The digital payments giant announced a deal to acquire start-up Happy Returns on Thursday for an undisclosed amount. The 120-person Santa Monica-based company lets people return things they bought online, in person.
“The post-purchase experience is something we’ve been looking into, since it’s such a pain point — people want to shop online and return in store, and vice versa,” Frank Keller, senior vice president of consumer in-store and digital commerce at PayPal, told CNBC in a phone interview. “For retailers, we’re providing more comprehensive services beyond payments.”
Thursday’s deal follows PayPal’s $4 billion acquisition of Honey, a browser extension that lets consumers find and use coupons while shopping online, in late 2019. PayPal also announced a deal in March to buy cryptocurrency security company, Curv, for $200 million. PayPal had been an early venture investor in Happy Returns.

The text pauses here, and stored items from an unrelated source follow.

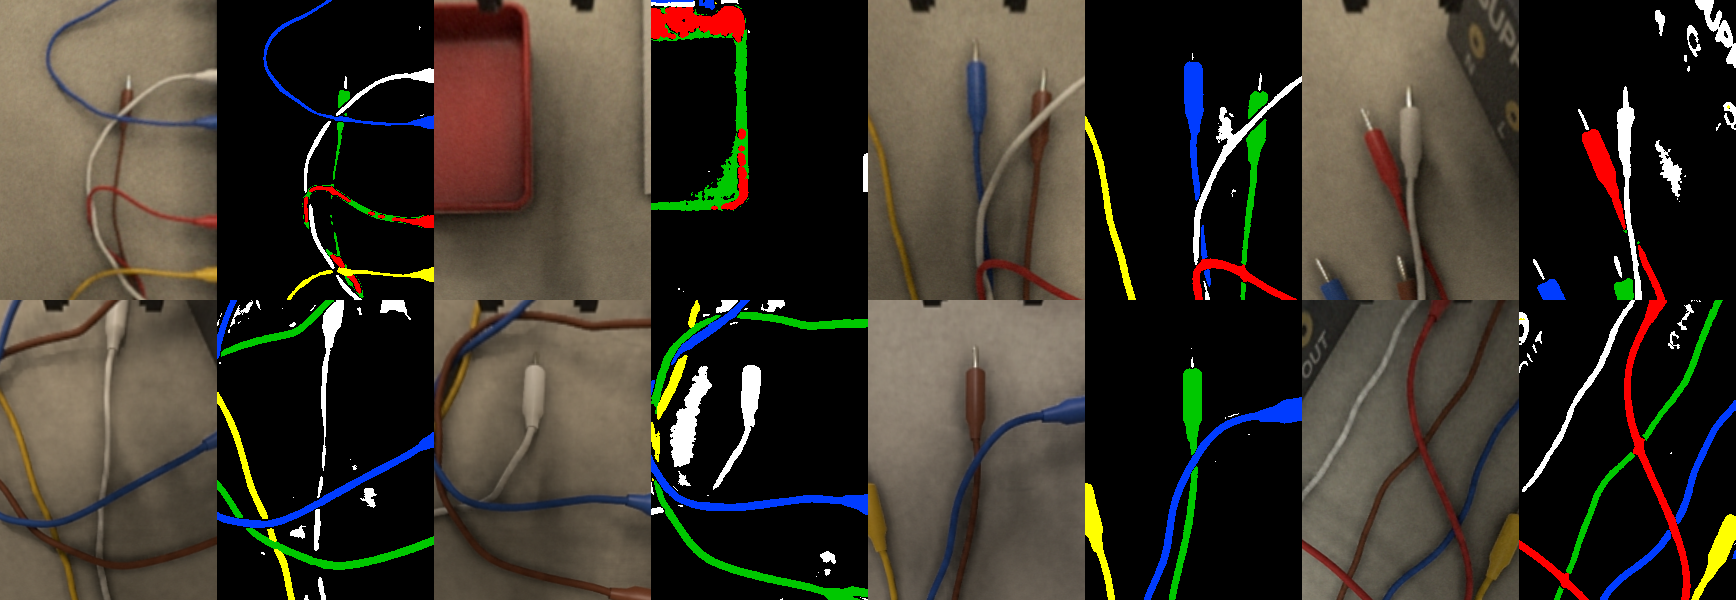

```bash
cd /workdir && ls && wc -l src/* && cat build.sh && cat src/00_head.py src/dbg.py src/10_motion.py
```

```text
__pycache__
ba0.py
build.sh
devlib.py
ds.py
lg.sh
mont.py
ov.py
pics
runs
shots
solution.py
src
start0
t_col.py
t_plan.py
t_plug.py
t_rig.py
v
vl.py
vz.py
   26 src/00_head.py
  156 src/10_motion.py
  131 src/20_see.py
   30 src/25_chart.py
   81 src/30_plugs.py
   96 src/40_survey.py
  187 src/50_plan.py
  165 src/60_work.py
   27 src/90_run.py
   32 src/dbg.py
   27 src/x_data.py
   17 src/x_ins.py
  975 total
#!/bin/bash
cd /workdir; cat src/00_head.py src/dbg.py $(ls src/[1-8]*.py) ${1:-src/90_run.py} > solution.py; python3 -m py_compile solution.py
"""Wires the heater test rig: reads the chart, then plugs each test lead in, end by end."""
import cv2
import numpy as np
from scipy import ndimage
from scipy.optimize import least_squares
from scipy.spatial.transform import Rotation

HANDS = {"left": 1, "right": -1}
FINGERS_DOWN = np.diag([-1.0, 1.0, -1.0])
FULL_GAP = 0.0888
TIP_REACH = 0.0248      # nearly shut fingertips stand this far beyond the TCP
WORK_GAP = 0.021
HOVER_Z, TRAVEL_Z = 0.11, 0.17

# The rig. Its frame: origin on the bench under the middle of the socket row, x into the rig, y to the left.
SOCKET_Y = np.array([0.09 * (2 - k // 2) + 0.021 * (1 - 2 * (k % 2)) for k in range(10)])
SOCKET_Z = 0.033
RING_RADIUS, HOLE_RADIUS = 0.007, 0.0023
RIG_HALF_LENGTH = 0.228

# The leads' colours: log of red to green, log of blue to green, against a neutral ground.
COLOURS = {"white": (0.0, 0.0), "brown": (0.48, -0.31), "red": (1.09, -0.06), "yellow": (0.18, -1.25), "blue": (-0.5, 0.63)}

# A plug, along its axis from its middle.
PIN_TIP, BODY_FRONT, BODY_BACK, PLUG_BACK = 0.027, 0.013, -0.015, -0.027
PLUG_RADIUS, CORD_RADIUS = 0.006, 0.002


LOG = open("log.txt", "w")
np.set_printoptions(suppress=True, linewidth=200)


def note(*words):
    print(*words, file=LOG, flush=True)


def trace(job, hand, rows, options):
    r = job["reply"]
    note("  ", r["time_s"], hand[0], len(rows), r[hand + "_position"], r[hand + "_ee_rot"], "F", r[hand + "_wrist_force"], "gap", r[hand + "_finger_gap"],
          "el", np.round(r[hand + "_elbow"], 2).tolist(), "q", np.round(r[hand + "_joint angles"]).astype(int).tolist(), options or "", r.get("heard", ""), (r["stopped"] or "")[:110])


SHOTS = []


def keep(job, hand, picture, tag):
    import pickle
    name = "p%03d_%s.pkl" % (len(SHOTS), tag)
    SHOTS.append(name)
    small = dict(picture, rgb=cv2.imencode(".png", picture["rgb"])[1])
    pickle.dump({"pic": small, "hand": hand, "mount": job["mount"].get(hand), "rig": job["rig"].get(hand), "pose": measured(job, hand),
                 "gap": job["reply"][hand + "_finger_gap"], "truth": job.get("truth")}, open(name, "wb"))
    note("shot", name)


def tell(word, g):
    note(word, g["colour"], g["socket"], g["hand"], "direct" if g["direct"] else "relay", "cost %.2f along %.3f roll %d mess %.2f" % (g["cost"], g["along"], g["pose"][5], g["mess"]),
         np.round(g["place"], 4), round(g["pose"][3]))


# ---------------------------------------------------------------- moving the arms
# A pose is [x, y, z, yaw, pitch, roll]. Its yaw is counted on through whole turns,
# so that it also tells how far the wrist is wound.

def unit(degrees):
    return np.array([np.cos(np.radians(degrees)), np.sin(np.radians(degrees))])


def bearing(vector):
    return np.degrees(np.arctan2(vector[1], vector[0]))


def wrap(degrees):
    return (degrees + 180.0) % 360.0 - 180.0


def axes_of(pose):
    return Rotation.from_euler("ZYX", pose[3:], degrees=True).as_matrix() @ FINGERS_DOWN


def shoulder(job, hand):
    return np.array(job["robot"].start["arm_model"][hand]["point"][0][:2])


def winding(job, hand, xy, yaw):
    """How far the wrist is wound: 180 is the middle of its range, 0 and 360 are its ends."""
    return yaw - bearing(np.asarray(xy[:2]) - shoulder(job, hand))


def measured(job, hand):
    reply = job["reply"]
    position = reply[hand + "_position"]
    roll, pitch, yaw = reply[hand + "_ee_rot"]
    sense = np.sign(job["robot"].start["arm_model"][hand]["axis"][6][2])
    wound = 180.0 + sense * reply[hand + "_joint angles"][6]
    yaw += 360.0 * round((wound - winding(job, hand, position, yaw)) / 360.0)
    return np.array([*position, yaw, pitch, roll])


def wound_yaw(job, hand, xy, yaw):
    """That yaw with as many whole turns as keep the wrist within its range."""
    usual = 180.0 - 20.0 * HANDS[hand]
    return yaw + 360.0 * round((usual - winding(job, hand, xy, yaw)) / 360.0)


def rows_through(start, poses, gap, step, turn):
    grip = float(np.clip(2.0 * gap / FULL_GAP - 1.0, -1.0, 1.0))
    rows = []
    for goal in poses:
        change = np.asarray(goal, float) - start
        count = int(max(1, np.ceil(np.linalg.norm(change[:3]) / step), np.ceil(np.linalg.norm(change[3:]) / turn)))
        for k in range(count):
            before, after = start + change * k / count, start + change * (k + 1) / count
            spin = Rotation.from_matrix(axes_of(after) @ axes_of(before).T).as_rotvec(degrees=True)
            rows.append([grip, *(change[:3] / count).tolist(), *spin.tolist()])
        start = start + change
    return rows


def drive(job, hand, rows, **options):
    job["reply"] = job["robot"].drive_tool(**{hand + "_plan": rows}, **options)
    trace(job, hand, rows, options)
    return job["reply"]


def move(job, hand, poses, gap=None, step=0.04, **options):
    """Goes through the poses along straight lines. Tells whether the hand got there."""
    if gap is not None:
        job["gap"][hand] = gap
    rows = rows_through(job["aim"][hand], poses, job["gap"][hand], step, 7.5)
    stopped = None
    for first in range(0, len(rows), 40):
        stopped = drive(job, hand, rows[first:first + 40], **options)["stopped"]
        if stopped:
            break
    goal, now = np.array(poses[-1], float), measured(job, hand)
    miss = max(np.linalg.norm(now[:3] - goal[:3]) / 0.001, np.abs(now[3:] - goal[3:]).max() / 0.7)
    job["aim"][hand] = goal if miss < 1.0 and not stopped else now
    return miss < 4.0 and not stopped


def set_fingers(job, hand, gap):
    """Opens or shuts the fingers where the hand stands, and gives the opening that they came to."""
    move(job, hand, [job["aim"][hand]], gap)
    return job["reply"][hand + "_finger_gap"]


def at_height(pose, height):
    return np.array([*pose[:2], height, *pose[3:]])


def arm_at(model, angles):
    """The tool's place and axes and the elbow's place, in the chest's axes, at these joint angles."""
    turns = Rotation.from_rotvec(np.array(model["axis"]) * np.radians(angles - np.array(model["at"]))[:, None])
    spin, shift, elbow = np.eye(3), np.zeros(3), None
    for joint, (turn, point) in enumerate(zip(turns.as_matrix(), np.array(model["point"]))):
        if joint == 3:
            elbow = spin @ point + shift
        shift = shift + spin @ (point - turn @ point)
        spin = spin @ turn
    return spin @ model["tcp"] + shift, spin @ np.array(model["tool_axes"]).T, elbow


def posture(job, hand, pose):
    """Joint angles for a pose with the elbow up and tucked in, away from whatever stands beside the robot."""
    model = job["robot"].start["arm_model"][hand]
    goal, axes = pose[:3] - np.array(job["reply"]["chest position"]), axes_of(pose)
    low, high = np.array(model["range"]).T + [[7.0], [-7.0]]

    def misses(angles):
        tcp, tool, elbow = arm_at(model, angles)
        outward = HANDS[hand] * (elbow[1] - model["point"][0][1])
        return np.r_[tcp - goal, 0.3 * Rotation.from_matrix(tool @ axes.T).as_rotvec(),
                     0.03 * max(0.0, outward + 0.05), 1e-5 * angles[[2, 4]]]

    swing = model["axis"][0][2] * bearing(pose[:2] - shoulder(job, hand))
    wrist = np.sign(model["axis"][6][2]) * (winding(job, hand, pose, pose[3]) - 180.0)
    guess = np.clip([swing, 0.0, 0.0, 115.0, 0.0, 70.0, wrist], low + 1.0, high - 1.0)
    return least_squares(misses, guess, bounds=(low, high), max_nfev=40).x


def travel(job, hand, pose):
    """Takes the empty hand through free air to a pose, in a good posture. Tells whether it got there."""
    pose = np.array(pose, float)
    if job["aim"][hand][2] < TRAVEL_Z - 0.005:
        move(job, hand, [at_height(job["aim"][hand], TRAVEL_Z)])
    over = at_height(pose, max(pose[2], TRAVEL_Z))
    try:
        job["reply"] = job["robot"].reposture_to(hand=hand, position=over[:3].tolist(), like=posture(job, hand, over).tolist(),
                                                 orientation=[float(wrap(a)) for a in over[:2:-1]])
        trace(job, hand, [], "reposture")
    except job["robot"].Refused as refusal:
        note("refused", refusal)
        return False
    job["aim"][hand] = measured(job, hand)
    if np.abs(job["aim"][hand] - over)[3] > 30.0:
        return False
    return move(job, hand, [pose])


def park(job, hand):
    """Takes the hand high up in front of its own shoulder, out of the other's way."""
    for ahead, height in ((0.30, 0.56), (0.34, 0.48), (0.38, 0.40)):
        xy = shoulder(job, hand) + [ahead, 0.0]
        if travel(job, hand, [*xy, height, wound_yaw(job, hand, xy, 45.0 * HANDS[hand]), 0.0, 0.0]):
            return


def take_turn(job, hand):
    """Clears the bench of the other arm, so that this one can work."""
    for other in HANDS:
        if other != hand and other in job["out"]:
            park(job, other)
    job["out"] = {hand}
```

The acquisition will help solve sometimes messy logistics of returning and shipping items for merchants, and help drive foot traffic to those businesses as the economy reopens, Keller said. Eventually, he expects the product to incentivize more merchants to sign up for PayPal products. The company, founded by Max Levchin and Peter Thiel, works with roughly 31 million businesses that will eventually have access to the in-person returns network.
The deal also fits into CEO Dan Schulman’s recent, public focus on PayPal’s “commerce platform.” Schulman underlined online shopping as a key leg of growth during an investor day earlier this year.
The pandemic-induced boom in online shopping helped drive record payment volume and revenue for PayPal in recent quarters. During first-quarter earnings last week, Schulman highlighted plans to roll out a “next-generation digital wallet” this year, which he described as “all-in-one, personalized app” that will “provide increasingly customized and unique shopping, financial services, and payments experiences.”
Happy Returns has roughly 2,600 drop-off locations where shoppers can return products for an immediate refund or exchange. The company also highlights a lower environmental impact. It relies on reusable totes instead of cardboard, to transport returns. The start-up works with direct-to-consumer brands including Rothy’s, Revolve, Everlane, as well as brands like Dressbarn and Steve Madden.
“It’s a far better consumer experience, because it doesn’t involve printing labels, cardboard boxes, and most importantly for shoppers it doesn’t involve waiting to get your money back,” David Sobie, CEO and co-founder of Happy Returns, told CNBC.
PayPal has been a Wall Street favorite during the pandemic as consumers shift to online banking. Executives expect the trend to continue, and paying online will “remain essentially unchanged in a post-Covid world,” Schulman said during first-quarter earnings call. Shares are up nearly 70% since May of last year. But after a tech-driven sell-off this week, PayPal’s stock is up about 3% for the year.